Но как это совмещалось с многочисленными заверениями Гитлера в мирных намерениях Германии? Как и прежде, Додд верил, что Гитлер был «абсолютно искренен», когда говорил, что хочет мира. Впрочем, теперь посол понял (как до него понял это Мессерсмит), что истинная цель Гитлера – выиграть время, чтобы Германия смогла вновь вооружиться. Гитлер хотел мира лишь для того, чтобы подготовиться к войне. «В его подсознании, – писал Додд, – сидит древняя немецкая идея доминирования в Европе с помощью военной силы».

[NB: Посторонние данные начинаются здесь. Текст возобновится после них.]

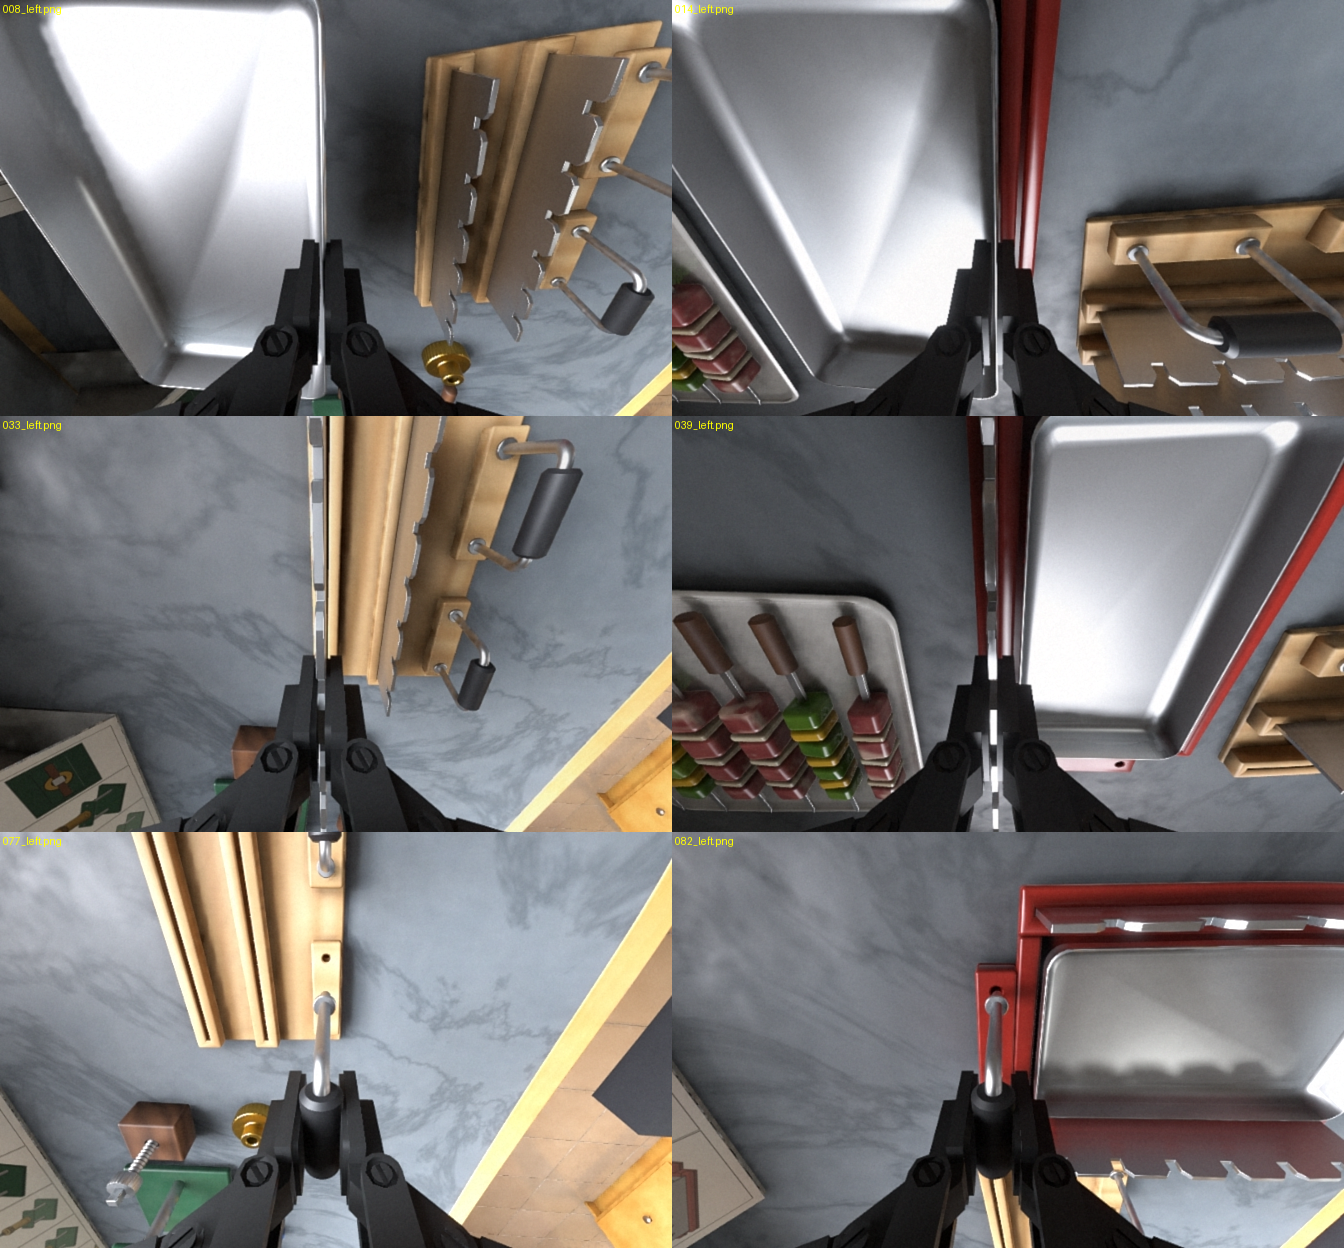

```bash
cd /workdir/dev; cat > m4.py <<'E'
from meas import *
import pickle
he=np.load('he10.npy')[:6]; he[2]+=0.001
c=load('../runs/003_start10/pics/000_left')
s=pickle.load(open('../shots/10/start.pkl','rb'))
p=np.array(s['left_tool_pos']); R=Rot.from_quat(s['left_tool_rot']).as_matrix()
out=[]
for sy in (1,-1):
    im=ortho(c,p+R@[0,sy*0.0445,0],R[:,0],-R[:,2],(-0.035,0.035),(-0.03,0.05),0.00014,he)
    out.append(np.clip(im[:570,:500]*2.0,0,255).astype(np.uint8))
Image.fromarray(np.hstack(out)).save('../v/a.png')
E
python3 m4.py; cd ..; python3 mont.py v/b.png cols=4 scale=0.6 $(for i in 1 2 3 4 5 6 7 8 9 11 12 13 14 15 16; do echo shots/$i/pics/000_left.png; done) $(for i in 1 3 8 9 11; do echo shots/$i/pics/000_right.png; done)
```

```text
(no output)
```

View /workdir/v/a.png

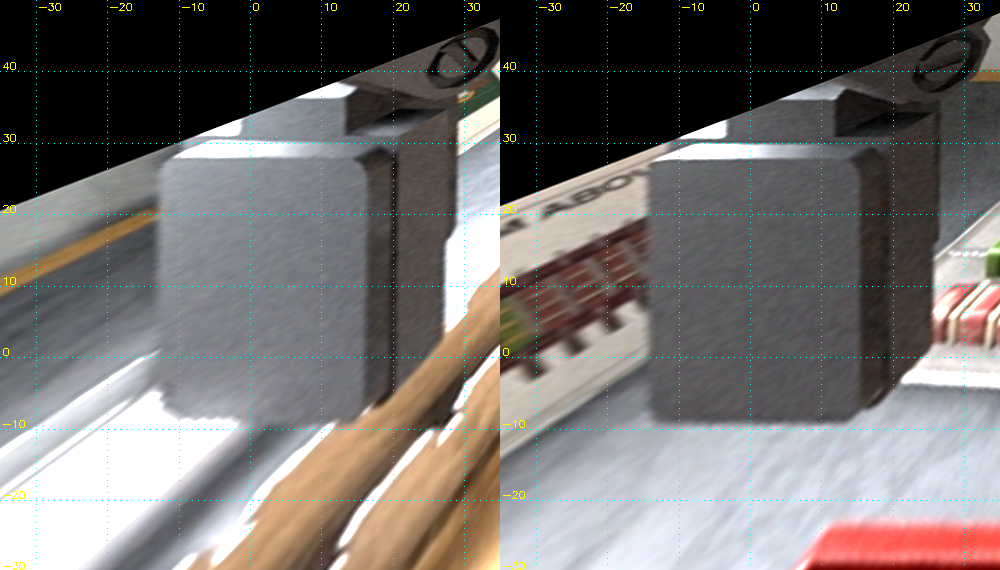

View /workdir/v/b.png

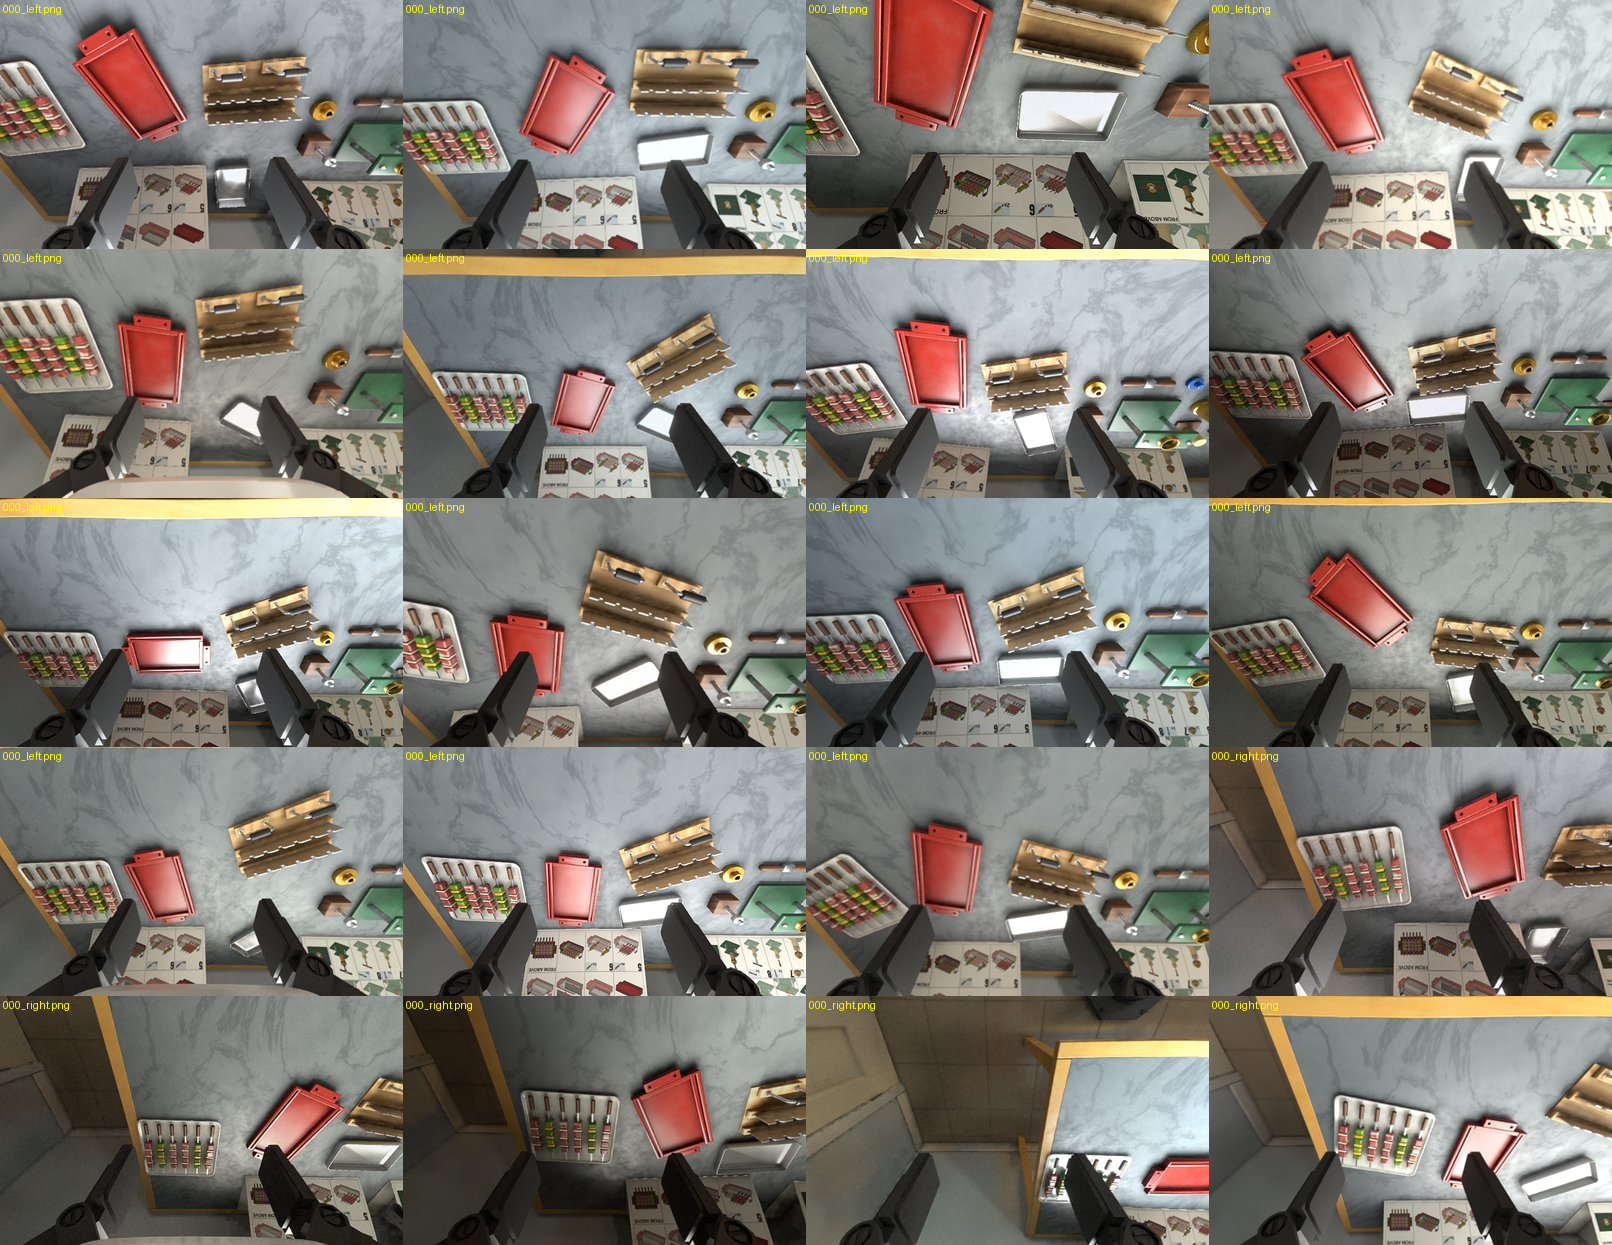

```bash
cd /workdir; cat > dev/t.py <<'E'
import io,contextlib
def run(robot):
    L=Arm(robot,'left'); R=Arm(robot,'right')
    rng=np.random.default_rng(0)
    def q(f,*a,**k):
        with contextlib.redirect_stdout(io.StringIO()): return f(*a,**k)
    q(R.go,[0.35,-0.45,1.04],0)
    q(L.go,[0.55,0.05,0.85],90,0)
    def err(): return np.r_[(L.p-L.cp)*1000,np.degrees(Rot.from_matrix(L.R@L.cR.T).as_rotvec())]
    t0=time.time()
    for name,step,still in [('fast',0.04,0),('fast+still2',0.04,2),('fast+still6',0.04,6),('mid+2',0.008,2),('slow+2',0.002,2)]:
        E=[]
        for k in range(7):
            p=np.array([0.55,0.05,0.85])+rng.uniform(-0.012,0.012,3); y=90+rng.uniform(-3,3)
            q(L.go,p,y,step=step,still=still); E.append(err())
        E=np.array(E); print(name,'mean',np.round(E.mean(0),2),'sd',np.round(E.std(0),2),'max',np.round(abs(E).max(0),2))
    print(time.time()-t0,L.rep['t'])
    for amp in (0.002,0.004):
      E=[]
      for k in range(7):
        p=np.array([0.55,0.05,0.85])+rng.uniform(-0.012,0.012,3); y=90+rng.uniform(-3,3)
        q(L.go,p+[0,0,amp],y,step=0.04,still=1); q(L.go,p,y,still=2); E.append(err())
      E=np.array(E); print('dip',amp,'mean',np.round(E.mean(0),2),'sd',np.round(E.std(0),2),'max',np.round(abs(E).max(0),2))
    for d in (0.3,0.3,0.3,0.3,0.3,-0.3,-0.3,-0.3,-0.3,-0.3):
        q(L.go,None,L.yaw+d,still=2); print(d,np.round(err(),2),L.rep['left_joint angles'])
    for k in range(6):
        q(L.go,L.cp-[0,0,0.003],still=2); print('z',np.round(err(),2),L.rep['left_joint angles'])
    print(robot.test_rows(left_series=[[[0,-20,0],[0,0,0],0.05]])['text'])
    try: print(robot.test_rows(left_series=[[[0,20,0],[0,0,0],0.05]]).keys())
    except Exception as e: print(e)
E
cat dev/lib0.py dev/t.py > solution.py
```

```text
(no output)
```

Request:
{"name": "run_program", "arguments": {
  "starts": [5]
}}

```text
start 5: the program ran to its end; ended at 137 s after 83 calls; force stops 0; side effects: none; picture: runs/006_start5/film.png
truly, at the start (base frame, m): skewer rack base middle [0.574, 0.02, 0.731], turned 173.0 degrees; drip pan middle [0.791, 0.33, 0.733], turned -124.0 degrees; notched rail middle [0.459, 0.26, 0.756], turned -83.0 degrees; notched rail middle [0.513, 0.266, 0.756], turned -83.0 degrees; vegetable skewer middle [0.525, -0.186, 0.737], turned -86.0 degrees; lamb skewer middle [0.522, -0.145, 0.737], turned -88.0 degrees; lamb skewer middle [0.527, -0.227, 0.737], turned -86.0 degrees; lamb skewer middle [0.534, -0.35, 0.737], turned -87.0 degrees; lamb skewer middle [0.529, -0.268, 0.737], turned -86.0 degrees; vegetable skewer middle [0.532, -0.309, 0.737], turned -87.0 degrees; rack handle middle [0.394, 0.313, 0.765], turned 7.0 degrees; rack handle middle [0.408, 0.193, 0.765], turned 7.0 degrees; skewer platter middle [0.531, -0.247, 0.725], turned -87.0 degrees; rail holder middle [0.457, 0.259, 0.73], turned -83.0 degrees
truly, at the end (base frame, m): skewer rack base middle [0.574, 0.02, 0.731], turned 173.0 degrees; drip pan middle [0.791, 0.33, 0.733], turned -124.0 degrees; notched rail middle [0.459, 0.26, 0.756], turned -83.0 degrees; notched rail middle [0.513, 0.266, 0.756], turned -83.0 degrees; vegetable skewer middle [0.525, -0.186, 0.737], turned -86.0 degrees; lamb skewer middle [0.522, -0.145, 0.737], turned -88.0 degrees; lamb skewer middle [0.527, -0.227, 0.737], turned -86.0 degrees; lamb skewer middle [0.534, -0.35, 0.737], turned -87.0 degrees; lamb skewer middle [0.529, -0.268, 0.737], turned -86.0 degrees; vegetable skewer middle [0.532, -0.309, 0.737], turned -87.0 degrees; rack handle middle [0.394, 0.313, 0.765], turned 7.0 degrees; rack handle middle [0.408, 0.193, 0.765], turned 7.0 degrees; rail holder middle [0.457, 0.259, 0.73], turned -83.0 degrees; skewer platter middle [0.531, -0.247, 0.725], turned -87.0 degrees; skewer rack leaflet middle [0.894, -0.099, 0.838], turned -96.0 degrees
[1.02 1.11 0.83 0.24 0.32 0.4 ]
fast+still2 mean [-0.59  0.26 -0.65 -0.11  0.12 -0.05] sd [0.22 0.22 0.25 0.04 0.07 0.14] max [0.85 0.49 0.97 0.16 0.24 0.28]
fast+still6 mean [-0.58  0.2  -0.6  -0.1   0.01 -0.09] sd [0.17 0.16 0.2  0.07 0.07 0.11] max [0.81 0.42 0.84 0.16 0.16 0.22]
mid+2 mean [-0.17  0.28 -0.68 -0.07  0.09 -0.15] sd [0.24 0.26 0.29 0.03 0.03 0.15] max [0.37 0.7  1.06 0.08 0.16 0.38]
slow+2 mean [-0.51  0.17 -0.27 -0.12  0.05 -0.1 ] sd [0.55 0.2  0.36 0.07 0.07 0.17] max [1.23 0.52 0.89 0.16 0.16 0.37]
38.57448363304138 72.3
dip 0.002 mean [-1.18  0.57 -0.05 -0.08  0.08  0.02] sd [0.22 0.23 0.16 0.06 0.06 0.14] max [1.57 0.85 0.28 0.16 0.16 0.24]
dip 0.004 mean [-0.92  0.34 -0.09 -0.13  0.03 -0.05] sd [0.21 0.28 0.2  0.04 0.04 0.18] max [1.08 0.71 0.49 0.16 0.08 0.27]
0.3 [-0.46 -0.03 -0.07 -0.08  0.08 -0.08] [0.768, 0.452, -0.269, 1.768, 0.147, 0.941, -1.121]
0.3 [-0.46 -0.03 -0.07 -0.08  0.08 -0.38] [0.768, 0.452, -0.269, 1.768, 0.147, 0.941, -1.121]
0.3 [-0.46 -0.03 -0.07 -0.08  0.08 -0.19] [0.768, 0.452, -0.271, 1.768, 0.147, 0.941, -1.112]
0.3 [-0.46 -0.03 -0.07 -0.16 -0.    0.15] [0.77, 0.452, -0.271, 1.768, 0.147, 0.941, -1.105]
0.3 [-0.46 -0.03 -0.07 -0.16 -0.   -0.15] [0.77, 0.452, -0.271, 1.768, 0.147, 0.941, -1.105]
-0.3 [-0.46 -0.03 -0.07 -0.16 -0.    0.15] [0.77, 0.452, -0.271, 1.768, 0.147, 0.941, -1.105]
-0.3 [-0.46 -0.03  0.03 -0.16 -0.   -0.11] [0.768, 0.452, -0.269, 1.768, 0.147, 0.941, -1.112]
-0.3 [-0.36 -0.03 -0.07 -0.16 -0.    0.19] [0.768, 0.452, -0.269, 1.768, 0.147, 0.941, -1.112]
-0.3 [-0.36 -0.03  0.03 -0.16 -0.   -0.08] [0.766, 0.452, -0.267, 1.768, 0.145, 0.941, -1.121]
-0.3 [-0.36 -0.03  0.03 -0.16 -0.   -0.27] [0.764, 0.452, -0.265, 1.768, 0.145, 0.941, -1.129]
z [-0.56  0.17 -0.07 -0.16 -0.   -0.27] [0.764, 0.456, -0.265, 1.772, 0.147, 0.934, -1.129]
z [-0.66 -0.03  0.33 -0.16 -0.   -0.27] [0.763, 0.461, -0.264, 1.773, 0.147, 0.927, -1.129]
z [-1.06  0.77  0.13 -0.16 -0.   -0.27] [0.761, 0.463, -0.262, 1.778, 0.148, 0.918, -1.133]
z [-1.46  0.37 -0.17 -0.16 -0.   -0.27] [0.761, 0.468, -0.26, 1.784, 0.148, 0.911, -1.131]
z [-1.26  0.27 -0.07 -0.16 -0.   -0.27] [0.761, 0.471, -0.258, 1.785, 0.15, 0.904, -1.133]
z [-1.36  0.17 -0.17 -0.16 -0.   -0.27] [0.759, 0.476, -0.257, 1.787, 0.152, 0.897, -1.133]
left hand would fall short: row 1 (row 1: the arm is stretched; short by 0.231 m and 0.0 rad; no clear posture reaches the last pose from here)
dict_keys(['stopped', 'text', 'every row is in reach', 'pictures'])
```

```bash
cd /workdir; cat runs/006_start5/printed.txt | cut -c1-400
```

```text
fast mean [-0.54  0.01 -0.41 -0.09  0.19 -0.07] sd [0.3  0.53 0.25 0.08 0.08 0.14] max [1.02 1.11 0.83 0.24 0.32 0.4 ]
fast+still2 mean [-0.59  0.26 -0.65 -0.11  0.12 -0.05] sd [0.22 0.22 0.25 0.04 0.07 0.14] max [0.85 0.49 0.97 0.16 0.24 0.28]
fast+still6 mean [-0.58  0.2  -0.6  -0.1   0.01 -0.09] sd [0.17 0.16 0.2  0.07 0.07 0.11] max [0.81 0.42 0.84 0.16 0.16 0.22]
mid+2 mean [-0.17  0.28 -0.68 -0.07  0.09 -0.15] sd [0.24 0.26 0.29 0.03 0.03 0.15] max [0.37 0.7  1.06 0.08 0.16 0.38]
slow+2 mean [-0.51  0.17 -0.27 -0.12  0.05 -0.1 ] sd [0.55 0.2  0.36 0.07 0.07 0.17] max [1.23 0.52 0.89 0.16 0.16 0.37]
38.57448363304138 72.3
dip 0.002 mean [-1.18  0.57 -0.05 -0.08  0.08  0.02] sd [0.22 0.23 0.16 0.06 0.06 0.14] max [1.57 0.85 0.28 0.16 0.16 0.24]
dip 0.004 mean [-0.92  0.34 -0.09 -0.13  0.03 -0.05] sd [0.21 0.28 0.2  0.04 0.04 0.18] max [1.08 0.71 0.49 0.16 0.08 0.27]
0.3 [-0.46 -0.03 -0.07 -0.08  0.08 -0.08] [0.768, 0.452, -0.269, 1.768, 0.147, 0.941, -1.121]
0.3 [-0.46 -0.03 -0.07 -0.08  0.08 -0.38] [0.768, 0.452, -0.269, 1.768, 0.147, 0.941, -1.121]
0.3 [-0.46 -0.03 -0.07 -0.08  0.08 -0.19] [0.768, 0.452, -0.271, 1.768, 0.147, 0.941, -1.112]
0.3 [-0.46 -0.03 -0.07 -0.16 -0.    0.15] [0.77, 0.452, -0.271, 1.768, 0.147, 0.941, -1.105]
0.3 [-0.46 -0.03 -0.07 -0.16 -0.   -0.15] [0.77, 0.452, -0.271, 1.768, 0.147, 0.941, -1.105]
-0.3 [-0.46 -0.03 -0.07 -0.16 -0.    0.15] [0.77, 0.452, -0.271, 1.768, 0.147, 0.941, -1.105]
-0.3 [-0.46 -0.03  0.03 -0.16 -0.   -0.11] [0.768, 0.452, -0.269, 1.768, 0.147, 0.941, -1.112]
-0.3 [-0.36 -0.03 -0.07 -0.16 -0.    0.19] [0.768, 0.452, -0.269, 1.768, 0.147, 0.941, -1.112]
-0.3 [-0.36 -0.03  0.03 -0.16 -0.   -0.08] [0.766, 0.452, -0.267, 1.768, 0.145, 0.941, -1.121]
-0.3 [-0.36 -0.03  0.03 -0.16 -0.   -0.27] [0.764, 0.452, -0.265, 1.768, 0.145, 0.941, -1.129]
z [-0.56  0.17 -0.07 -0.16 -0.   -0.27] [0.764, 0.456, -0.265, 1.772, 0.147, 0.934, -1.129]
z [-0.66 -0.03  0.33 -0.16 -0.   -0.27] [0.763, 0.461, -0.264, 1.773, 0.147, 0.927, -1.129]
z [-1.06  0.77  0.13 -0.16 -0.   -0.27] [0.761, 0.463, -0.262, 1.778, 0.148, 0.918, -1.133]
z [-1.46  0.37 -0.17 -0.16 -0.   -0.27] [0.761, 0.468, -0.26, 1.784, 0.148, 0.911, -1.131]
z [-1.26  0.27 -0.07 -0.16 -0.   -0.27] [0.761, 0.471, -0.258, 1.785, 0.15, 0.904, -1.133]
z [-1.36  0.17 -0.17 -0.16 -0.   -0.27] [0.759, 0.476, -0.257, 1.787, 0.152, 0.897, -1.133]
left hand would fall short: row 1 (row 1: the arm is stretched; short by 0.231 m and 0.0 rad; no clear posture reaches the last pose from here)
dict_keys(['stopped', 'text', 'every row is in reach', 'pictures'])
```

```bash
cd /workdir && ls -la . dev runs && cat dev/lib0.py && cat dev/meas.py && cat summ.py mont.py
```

Додд готовился отбыть за океан. Он собирался отсутствовать два месяца. Его жена, Марта и Билл оставались в Берлине. Он знал, что будет по ним скучать, но ему не терпелось взойти на борт корабля, который доставит его в Америку, где ждала любимая ферма. Менее радужной была перспектива встреч в Госдепартаменте, которые предстояли ему сразу после прибытия. Он планировал использовать их для продолжения борьбы за социальное равенство в дипкорпусе США и открыто бросить вызов членам «очень престижного клуба» – заместителю госсекретаря Филлипсу, Моффату, Карру, а также помощнику госсекретаря Самнеру Уэллесу, который становился все более влиятельной фигурой. Уэллес тоже окончил Гарвард; кроме того, он был доверенным лицом Рузвельта (а также исполнял роль «пажа» – мальчика, несущего шлейф невесты, на свадьбе Рузвельта в 1905 г.). Наконец, он внес весомый вклад в разработку президентской «политики добрососедства». Додд предпочел бы вернуться в Америку с вескими доказательствами того, что его подход к дипломатии, нацеленный на выполнение наказа Рузвельта служить живым примером и проводником американских ценностей, заставил нацистов вести себя более цивилизованно. Однако пока он добился лишь того, что начал испытывать к Гитлеру и его заместителям глубокое отвращение. Ему было жаль былой Германии – той Германии, которую он помнил и которая ушла в небытие, уступив место новой.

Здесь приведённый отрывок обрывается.